Search and seizure is the gathering of evidence, wherein the law enforcement may conduct a search of a person or premises to find a tangible evidence for presentation of trial. In my position the immigration has no right to go over and search for the electronic document’s of one’s laptop for this violates Article III Section 2 The Bill of Rights under the 1997 constitution which reads “ Section 2. The right of the people to be secure in their persons, houses, papers and effects against unreasonable searches and seizures of whatever nature and for any purpose shall be inviolable, and no search warrant or warrant of arrest shall issue except upon probable cause to be determined personally by the judge after examination under oath or affirmation of the complainant and the witnesses he may produce, and particularly describing the place to be searched and the persons or things to be seized.”
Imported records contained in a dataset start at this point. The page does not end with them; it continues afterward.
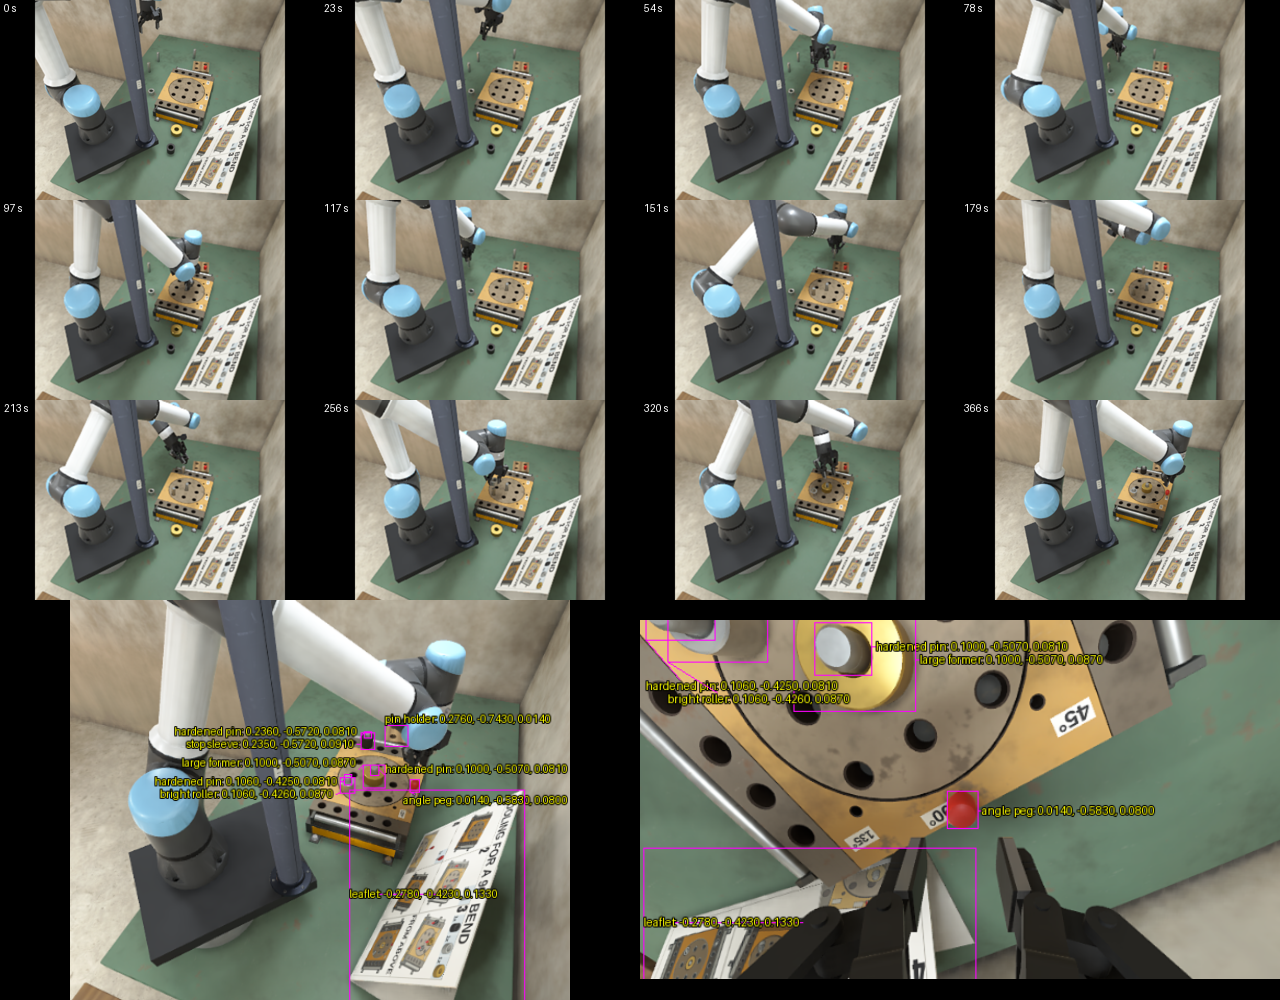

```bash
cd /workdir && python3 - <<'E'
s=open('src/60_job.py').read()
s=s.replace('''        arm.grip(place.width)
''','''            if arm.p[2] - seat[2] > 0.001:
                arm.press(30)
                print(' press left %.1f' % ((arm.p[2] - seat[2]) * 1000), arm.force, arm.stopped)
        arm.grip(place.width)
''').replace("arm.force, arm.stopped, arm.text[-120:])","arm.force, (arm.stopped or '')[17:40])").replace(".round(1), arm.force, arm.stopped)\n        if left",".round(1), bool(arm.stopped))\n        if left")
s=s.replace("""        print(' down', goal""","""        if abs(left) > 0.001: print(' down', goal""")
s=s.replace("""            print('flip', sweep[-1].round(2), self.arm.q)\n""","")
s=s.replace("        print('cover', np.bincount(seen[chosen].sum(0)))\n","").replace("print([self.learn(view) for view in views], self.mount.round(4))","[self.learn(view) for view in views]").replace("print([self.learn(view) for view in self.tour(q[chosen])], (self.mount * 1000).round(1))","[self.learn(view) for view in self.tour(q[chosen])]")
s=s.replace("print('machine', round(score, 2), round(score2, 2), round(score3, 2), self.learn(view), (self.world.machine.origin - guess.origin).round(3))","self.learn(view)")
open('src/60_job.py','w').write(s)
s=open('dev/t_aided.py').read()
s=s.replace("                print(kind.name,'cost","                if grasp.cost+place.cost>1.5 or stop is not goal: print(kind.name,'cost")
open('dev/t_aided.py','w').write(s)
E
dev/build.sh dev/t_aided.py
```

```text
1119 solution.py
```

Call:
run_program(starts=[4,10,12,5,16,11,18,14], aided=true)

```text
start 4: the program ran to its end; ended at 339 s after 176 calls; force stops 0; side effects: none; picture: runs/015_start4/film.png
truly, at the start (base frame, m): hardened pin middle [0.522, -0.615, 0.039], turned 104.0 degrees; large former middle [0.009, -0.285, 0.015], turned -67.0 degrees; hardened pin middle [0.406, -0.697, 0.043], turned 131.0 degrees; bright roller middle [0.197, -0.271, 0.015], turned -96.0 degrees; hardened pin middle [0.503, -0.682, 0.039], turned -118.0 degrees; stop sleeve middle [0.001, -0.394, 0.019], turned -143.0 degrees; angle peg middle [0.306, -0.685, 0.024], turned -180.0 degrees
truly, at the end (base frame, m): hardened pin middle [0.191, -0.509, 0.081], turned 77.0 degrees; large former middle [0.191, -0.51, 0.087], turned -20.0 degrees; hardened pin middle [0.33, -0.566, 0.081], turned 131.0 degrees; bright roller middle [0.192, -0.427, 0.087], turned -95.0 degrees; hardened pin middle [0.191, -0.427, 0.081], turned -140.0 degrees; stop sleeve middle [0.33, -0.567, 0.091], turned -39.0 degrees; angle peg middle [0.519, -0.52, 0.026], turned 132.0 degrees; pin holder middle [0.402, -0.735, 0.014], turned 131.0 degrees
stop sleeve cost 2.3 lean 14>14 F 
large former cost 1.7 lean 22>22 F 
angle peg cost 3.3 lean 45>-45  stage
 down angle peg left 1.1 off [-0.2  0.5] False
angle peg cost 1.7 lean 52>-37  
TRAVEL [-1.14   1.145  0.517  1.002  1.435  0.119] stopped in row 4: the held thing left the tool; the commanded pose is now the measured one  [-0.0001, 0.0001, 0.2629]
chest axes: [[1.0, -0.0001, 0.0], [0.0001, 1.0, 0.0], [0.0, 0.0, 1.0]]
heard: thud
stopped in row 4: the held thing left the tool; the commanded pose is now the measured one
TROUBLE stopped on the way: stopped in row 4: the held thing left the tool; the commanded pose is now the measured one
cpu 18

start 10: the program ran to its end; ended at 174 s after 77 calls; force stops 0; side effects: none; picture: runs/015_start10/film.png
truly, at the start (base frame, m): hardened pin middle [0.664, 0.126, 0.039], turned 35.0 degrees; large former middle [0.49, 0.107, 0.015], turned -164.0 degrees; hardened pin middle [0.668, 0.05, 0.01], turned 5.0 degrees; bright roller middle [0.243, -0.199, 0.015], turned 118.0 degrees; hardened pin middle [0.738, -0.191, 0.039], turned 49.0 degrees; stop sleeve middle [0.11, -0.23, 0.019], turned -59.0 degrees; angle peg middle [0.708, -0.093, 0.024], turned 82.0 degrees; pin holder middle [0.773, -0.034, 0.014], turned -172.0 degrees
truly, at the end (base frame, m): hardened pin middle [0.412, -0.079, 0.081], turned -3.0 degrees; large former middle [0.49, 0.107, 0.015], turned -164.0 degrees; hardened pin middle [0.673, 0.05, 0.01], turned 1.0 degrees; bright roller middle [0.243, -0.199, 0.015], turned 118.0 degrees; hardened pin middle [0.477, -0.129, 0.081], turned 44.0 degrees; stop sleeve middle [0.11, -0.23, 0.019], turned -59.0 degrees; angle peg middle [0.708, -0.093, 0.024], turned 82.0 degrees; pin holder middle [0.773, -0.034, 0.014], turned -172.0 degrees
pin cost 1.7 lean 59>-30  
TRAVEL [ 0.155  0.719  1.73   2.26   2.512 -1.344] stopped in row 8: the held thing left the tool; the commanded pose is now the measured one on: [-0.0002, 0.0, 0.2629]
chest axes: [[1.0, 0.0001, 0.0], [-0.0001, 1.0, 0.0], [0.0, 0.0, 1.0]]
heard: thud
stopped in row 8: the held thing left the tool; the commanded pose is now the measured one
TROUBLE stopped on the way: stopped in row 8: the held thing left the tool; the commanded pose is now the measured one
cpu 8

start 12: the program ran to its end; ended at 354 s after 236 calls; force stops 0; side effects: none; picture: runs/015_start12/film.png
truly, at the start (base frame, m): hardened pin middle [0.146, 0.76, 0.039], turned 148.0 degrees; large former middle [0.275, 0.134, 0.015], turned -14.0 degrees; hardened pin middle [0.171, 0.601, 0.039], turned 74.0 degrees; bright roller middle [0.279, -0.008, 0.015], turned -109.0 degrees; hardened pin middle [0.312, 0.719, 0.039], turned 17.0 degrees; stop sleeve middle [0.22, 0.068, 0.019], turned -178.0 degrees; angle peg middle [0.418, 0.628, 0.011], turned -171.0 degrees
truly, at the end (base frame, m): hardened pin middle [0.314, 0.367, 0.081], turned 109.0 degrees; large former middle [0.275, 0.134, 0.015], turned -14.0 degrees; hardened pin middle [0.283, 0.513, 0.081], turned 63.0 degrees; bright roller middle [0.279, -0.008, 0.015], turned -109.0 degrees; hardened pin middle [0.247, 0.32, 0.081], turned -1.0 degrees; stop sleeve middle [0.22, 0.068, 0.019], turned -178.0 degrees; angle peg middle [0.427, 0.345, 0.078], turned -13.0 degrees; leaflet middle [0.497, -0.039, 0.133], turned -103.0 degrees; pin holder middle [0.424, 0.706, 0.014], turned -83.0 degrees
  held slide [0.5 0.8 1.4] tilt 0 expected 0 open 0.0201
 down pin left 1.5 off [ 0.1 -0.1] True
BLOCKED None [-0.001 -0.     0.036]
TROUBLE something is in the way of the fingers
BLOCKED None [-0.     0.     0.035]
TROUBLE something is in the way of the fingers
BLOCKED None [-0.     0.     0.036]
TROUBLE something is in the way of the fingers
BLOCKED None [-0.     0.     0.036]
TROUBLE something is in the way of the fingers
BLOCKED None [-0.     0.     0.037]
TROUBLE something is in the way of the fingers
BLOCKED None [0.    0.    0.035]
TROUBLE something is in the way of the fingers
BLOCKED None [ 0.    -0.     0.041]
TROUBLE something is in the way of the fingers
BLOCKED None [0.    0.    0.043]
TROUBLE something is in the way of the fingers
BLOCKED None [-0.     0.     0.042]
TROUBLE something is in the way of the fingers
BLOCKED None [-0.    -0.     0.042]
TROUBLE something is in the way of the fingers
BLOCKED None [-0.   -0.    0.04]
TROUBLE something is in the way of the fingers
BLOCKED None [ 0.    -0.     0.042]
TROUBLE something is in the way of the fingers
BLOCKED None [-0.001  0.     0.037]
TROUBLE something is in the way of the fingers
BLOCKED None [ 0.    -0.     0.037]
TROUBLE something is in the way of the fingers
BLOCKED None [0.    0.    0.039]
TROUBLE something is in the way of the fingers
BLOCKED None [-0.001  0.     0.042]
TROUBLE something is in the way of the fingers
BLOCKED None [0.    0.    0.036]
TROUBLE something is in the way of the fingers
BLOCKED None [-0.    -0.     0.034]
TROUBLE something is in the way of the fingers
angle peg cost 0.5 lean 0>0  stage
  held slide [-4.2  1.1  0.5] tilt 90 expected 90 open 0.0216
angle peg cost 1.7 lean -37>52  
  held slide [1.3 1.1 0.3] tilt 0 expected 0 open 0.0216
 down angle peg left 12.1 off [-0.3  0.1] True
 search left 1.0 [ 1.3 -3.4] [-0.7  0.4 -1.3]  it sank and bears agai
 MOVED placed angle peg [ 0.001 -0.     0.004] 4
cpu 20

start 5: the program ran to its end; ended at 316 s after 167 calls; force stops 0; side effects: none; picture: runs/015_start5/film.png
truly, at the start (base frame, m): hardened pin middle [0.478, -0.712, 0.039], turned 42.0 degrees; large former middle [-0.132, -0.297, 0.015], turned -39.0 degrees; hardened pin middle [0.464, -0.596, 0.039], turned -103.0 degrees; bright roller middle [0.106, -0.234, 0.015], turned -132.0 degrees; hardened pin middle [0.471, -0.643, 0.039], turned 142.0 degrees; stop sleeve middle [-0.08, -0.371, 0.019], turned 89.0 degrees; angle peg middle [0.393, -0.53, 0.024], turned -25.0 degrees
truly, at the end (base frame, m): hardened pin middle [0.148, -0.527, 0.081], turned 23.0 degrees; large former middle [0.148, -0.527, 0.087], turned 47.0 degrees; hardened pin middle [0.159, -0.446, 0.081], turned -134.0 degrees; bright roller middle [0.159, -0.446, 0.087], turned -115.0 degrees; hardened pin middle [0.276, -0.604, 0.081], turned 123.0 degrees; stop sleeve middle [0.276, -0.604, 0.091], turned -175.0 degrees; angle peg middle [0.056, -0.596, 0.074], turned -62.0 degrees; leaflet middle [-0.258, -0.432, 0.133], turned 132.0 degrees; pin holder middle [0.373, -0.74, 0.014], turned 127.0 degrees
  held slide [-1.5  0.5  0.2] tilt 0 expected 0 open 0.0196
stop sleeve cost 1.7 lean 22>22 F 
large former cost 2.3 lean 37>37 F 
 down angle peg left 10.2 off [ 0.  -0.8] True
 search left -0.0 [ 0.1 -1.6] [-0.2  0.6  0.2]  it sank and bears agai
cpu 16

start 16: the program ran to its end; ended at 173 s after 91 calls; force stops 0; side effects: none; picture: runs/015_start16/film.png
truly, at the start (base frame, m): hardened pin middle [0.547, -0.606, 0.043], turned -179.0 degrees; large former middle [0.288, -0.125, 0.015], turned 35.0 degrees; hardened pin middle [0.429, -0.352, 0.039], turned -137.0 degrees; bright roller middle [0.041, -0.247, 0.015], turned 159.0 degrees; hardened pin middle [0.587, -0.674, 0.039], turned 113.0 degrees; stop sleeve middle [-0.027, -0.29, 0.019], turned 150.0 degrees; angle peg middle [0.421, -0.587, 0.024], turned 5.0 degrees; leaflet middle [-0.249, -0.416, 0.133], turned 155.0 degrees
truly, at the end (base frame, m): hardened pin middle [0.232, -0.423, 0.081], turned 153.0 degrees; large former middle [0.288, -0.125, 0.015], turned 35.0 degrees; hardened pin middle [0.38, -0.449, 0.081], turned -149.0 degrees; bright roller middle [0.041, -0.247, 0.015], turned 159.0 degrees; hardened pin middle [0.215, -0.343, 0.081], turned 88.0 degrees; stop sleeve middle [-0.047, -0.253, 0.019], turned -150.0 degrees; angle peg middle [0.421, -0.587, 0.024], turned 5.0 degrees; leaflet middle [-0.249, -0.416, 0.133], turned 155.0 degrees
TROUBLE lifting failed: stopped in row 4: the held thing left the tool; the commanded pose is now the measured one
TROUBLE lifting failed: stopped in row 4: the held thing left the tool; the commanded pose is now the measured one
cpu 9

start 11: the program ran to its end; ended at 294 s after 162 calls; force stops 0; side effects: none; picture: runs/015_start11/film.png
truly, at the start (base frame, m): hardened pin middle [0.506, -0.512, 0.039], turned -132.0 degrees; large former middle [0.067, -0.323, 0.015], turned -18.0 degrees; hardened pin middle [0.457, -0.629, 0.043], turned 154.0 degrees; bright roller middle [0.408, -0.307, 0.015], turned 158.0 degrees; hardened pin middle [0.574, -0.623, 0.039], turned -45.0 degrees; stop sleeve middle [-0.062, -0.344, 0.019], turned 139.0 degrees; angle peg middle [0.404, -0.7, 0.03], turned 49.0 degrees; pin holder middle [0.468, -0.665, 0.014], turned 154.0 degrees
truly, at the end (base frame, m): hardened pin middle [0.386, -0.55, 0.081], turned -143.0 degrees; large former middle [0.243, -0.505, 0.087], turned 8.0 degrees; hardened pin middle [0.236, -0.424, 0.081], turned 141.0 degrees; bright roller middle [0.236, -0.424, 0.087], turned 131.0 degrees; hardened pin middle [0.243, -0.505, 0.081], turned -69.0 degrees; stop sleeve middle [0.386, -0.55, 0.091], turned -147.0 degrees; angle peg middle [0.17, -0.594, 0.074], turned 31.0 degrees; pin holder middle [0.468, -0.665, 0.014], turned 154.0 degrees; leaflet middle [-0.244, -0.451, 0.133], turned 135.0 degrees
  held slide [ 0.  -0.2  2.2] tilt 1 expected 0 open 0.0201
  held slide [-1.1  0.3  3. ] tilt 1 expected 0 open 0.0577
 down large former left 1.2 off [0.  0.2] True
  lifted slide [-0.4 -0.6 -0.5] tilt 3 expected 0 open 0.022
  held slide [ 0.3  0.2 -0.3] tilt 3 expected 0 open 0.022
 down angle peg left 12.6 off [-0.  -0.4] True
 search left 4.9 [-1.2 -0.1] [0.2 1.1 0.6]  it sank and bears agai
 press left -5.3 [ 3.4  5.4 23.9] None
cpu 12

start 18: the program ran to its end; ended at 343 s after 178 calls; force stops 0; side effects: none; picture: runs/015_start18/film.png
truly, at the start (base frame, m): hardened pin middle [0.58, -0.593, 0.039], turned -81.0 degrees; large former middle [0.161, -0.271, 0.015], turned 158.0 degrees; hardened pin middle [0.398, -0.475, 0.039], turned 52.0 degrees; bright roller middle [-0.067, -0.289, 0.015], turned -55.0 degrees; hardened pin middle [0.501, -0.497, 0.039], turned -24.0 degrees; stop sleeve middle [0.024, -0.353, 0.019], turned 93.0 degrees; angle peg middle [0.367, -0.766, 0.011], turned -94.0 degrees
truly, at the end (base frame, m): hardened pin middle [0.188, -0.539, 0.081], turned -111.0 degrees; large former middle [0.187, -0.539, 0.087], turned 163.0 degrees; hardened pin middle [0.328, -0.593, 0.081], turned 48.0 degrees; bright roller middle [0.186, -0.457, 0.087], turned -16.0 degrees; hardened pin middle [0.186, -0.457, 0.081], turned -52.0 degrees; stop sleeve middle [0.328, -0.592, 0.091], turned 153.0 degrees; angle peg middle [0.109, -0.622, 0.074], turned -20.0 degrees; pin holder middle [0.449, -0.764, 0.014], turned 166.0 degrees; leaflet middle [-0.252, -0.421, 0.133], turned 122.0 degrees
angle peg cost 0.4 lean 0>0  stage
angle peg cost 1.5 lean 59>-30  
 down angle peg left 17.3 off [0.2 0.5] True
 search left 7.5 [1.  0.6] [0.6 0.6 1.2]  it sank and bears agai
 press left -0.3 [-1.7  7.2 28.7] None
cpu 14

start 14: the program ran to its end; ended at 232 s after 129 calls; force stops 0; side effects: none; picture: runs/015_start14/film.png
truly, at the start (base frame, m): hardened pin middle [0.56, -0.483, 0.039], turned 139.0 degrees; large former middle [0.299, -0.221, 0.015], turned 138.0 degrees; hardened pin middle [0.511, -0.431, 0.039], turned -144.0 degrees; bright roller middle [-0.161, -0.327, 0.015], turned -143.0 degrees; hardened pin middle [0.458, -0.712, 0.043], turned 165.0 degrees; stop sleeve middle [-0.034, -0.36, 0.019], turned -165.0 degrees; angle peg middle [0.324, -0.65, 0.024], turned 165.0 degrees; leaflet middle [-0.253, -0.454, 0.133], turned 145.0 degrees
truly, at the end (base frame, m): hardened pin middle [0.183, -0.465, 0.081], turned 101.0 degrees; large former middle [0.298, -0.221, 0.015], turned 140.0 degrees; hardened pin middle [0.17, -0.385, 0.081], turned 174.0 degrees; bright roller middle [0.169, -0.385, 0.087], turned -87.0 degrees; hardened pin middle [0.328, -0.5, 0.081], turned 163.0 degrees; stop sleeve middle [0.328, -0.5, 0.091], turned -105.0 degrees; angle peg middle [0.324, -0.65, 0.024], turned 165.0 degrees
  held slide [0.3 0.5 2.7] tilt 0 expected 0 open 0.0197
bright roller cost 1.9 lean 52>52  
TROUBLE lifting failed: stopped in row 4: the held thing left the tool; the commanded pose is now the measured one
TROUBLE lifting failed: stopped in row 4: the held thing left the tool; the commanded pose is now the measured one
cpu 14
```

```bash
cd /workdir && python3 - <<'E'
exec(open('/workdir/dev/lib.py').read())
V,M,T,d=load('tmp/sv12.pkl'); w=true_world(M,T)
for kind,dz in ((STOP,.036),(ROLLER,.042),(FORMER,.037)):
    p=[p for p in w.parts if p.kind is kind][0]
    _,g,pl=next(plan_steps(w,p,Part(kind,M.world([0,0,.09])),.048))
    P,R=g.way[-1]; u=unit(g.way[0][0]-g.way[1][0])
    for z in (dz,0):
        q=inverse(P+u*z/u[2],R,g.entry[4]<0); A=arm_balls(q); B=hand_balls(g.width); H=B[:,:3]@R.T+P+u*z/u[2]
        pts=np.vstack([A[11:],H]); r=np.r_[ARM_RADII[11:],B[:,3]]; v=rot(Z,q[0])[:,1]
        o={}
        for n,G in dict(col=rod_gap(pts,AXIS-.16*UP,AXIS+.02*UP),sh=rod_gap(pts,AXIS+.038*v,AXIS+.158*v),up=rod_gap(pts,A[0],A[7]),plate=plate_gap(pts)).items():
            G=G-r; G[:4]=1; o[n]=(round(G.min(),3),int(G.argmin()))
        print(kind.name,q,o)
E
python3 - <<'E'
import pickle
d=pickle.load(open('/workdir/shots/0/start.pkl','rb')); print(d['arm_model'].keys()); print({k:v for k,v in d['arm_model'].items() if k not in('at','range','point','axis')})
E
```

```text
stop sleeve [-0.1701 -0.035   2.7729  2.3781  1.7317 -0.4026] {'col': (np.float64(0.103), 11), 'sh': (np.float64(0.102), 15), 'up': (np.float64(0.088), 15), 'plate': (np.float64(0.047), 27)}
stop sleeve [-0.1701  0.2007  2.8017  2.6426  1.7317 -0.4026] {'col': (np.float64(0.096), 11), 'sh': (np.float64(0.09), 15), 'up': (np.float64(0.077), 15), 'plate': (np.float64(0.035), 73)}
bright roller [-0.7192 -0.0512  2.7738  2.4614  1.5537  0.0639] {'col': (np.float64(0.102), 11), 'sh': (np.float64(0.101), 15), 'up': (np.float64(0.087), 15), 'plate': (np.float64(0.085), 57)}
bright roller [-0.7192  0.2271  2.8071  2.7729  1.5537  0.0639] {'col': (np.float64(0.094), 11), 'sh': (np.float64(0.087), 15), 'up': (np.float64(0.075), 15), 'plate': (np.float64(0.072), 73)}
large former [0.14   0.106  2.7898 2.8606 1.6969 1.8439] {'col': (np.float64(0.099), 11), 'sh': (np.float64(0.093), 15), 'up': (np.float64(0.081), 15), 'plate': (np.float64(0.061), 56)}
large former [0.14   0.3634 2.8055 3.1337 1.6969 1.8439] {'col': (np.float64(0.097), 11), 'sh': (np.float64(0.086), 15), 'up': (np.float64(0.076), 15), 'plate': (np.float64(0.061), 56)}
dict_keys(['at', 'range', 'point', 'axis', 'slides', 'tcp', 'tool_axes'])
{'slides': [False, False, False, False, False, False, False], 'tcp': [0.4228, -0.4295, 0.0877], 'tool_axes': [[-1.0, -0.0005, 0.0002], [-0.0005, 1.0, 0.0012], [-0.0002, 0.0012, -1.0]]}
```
The search is not valid for you cannot compel a passenger to open their laptop and show its contents without a valid warrant and for the very reason that it violates their privacy rights. Although the airport authorities has their reason why they have to search on certain electronic documents contained in a laptop or other electronic devices still it is invalid and the privacy rights of an individual is solely violated. Warrant less or unreasonable laptop seizure is indeed very inconvenient to passengers, for the reason that the passengers have to wait for a couple of minutes or hours to get their electronic devices, while the authorities review and at times copy its contents. Warrant less laptop seizure may also serve as a threat to business traveller’s and to those public and private officials, wherein their laptop or electronic devices which contains a very confidential information can be seen, copied and entered to the immigration’s computer system which might cause an unstable situation and at worst extreme danger not only to this officials and business traveller’s but also to all the passengers who will be undergoing this procedure.